Malala Fund Supports Youth Coalition to End Child Marriage Through Education in Nigeria
Malala Fund Backs Youth Efforts for Girls' Education in Nigeria

Malala Fund Invests in Youth-Led Initiative to Combat Child Marriage Through Education in Nigeria

In a significant move to address the persistent issue of child marriage in Nigeria, the Malala Fund has announced substantial support for a youth-led coalition working to position girls' education as the primary strategy to end this harmful practice. The initiative comes as evidence clearly demonstrates that when girls complete their education, marriage is significantly delayed, offering a powerful solution to a problem that affects millions of Nigerian girls.

The Alarming Statistics of Child Marriage in Nigeria

Nigeria faces a severe child marriage crisis, with more than thirty percent of girls married before reaching eighteen years of age. The situation is particularly dire in the Northeast and Northwest regions, where rates can soar as high as fifty percent. This practice persists largely because girls are frequently forced out of school, with marriage becoming the default alternative when educational opportunities disappear.

The tipping point is clearly identified as school dropout – when girls leave educational institutions, marriage often becomes their only perceived path forward. Conversely, when they remain in school through secondary education, marriage is consistently delayed, providing crucial years for personal development and empowerment.

Strategic Grant to Activate National Policy

The Malala Fund has committed to a two-year Joint Action Grant (JAG) that will support coordinated advocacy and implementation efforts across Nigeria, with particular focus on five northern states: Adamawa, Borno, Kano, Kaduna, and Bauchi. This grant specifically backs a coalition of four organizations with complementary strengths in policy advocacy, grassroots mobilization, research, and coalition-building.

The coalition is led by Education As a Vaccine (EVA), working in partnership with YouthHubAfrica (YHA), the Civil Society Action Coalition on Education for All (CSACEFA), and Onelife Initiative. Together, these organizations bring proven experience in translating national commitments into state-level action and supporting implementation of important legislation like the Violence Against Persons (Prohibition) Act.

Evidence-Based Approach with Significant Returns

New research from Accelerate Hub – an Africa-focused research and evidence hub led by teams at the University of Oxford and University of Cape Town – provides compelling data supporting this educational approach. Their analysis indicates that reaching more unmarried, out-of-school adolescent girls in Northern Nigeria with effective programs, including education support, could reduce child marriage by approximately two-thirds within just four years.

The research models an investment of $114 million that could deliver economic returns more than twenty-one times the initial investment. Specifically, investing in combined programs including community engagement, education support, and skills training could prevent an estimated 327,000 child marriages in Northern Nigeria while delivering this remarkable 21-to-1 economic return.

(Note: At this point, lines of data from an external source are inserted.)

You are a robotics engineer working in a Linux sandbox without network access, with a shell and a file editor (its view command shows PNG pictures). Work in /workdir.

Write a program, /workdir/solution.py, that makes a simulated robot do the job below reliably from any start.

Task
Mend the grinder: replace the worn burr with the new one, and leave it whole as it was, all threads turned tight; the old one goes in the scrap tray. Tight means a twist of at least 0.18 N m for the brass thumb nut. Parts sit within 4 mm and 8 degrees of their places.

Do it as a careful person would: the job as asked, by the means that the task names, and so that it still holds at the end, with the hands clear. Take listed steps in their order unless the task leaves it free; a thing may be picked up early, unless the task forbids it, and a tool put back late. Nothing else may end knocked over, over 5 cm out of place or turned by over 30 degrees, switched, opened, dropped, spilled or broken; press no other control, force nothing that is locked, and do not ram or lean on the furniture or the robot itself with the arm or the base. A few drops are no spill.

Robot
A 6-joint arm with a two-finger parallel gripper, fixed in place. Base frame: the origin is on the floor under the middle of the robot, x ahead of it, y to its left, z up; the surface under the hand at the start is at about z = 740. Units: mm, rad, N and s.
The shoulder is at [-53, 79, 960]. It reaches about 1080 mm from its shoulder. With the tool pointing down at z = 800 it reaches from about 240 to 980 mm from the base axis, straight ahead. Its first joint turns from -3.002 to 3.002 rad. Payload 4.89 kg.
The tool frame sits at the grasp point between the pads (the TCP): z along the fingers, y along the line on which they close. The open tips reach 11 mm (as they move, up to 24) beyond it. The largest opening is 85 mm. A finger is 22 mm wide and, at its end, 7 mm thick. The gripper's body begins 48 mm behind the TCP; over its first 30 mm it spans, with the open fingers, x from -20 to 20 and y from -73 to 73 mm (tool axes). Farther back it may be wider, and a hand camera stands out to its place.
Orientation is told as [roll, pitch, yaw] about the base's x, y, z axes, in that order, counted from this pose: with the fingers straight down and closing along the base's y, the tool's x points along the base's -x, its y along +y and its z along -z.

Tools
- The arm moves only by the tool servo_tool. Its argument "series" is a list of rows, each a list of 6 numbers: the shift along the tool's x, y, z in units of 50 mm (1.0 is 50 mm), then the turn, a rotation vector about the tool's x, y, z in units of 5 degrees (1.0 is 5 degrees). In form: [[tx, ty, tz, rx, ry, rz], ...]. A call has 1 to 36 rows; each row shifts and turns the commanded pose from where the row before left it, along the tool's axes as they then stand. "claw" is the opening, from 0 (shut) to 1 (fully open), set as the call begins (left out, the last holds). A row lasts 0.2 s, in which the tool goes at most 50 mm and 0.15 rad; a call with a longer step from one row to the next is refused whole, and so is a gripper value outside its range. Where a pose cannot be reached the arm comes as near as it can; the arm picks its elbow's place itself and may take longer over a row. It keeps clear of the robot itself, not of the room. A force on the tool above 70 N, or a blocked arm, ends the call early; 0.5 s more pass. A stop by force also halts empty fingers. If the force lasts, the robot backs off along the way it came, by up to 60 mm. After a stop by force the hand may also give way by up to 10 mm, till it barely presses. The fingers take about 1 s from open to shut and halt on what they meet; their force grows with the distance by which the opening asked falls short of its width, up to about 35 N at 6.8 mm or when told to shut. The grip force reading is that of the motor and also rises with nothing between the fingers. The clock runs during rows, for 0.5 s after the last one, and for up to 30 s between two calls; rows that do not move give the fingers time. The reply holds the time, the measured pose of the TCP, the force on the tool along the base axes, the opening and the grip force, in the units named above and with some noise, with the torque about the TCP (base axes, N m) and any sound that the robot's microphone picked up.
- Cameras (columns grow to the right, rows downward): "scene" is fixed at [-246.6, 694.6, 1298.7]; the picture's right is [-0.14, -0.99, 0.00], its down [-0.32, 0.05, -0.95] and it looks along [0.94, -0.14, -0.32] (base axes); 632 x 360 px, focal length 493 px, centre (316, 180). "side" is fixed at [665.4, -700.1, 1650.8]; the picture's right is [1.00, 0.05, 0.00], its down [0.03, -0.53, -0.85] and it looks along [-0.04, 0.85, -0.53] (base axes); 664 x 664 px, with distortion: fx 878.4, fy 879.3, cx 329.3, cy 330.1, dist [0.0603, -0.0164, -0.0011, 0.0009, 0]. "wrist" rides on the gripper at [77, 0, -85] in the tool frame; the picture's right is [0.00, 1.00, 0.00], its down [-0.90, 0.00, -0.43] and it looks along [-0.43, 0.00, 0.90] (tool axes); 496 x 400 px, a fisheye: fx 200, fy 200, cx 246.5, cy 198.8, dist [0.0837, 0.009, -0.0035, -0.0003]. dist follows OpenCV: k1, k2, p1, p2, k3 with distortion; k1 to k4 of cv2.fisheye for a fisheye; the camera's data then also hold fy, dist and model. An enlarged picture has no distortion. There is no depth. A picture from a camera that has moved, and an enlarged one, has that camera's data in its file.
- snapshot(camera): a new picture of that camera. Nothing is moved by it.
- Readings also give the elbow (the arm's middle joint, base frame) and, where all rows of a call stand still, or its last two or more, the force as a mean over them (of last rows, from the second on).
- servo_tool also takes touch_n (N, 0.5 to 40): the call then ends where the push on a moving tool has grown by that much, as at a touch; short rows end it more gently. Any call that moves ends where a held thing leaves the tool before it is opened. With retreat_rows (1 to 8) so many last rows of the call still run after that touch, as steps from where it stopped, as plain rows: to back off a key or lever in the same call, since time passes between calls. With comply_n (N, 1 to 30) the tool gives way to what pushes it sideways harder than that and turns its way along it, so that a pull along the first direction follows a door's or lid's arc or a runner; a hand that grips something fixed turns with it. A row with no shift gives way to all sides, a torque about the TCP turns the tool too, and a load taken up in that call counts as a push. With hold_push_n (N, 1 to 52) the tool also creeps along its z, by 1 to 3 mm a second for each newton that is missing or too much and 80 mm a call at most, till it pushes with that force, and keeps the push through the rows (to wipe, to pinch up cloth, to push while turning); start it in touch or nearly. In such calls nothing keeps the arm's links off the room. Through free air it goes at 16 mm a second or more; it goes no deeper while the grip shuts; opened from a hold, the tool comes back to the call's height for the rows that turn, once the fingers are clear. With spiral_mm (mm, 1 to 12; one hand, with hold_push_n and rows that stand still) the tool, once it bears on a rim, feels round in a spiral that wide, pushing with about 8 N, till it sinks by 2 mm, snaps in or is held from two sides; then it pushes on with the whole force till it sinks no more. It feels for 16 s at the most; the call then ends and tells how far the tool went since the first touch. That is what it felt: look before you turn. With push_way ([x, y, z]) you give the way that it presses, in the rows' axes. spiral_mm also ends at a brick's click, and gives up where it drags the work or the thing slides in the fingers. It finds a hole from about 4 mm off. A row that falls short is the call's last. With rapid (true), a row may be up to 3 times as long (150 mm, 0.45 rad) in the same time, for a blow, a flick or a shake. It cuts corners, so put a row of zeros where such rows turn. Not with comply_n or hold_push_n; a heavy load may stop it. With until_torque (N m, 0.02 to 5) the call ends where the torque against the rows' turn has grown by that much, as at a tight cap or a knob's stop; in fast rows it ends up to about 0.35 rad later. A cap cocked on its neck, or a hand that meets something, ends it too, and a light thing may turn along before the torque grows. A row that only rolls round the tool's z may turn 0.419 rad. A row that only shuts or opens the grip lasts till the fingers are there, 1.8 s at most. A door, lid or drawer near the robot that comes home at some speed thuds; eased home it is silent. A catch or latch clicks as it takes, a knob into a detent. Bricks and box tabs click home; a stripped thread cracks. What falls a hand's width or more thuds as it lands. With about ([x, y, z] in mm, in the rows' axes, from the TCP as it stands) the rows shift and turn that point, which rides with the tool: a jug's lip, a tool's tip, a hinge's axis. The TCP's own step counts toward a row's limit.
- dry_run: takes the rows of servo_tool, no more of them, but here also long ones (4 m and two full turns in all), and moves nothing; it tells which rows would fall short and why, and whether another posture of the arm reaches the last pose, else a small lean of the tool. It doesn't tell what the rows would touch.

Comprehensive Strategy for Lasting Change

Nabila Aguele, Chief Executive for Nigeria at Malala Fund, emphasized that "ending child marriage requires political will coupled with a clear path forward, not just good intentions." She noted that this grant specifically backs youth leaders to drive collective action and move Nigeria's National Strategy off paper and into implementation with clear state plans, real financing, and accountability for measurable results.

Through the JAG initiative, the coalition will pursue several key objectives:

  • Advocate for states to activate and domesticate the National Strategy to End Child Marriage with education as its core driver
  • Generate research evidence on what keeps girls out of school and what brings them back in the five focus states
  • Advocate for states to adopt and implement national re-entry policies so married and pregnant girls can return to learning
  • Work with government ministries and civil society to position education as the primary policy response to child marriage
  • Push for state action plans with clear timelines, education financing, and public accountability mechanisms

Breaking the Cycle Through Education

Toyin Chukwudozie, Executive Director of Education As a Vaccine, highlighted the transformative potential of this initiative: "Every girl has the right to complete twelve years of education, and when she does, child marriage becomes far less likely. This partnership is about keeping girls in school through secondary education by fixing the gaps that push them out."

She emphasized that protecting a girl's education doesn't just change her individual life – it breaks the cycle of child marriage for future generations. The evidence is unequivocal: comprehensive, girl-centered approaches offer one of Nigeria's most cost-effective paths to ending child marriage while delivering substantial economic returns for the nation.

As Nigeria continues to grapple with this deeply entrenched issue, this youth-led coalition backed by Malala Fund represents a promising, evidence-based approach that recognizes education as both a fundamental right and a powerful policy solution to one of the country's most persistent social challenges.